Ketua ProJurnalisSiber (PJS) Gorontalo, Jhojo Rumampuk, menilai indikasi ini sebagai bentuk penyimpangan moral dan administratif yang tak bisa dianggap sepele.
“Pokir adalah amanah rakyat, bukan ruang bagi pejabat publik untuk mencari keuntungan pribadi. Jika benar dialihkan menjadi perjalanan dinas, ini sudah melecehkan semangat representasi rakyat,” ujarnya, Rabu (29/10/2025).
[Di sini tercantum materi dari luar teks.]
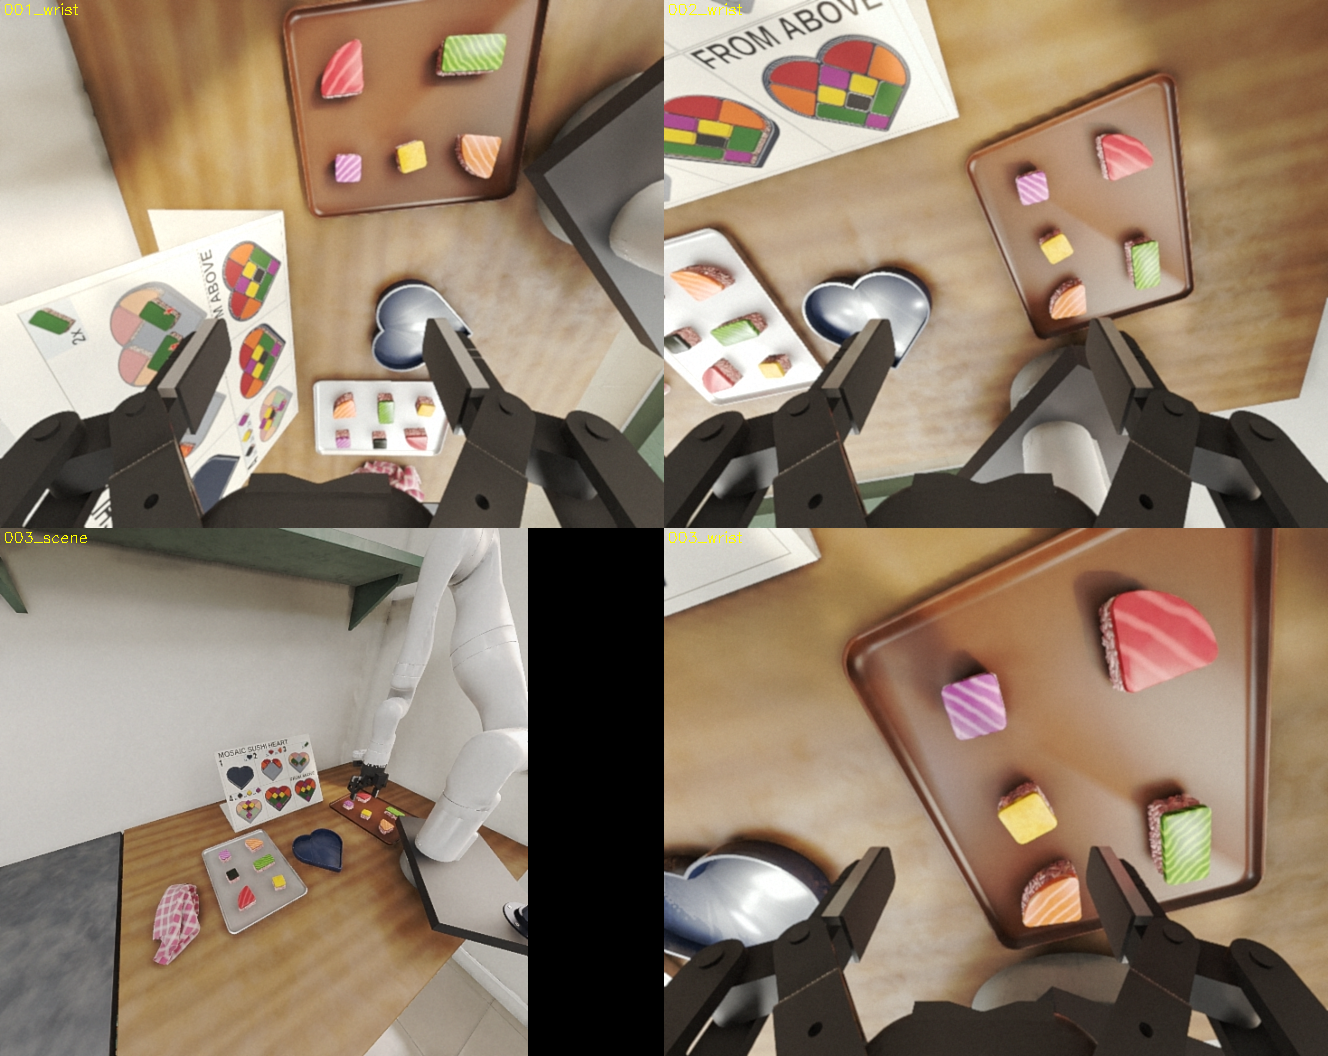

Pokir, yang sejatinya merupakan hasil penjaringan aspirasi melalui reses, seharusnya diwujudkan dalam program yang memberi manfaat langsung kepada masyarakat. Namun, dugaan muncul bahwa sebagian anggota dewan justru mengubah nomenklatur kegiatan Pokir menjadi perjalanan dinas, agar tetap tampak sah di atas kertas.
Padahal, Surat Edaran KPK Nomor 7 Tahun 2020 telah secara tegas melarang segala bentuk penyalahgunaan Pokir untuk kepentingan pribadi atau kelompok. Jika dugaan ini terbukti, maka langkah tersebut dapat dikategorikan sebagai penyalahgunaan kewenangan yang merugikan keuangan negara, sebagaimana diatur dalam Pasal 3 UU Tipikor Nomor 31 Tahun 1999 jo. UU Nomor 20 Tahun 2001.
Rumampuk mendesak Kejaksaan Tinggi Gorontalo dan APIP untuk melakukan audit mendalam terhadap proses pergeseran anggaran tersebut.
“Pemeriksaan harus transparan. Jangan hanya berhenti pada klarifikasi administratif. Publik berhak tahu ke mana arah dana aspirasi mereka,” tegasnya.
Lebih jauh, ia mengingatkan bahwa praktik semacam ini bisa menjadi preseden buruk bagi wajah politik daerah.
“Kalau rakyat sudah tak percaya lagi pada wakilnya, maka demokrasi hanya tinggal simbol. Integritas itu bukan jargon, tapi tanggung jawab moral yang melekat pada jabatan,” tambahnya.
Kasus ini diharapkan menjadi momentum introspeksi bagi para legislator agar kembali menegakkan prinsip dasar pelayanan publik—bahwa setiap rupiah yang dikelola bukan hak pribadi, melainkan amanah rakyat.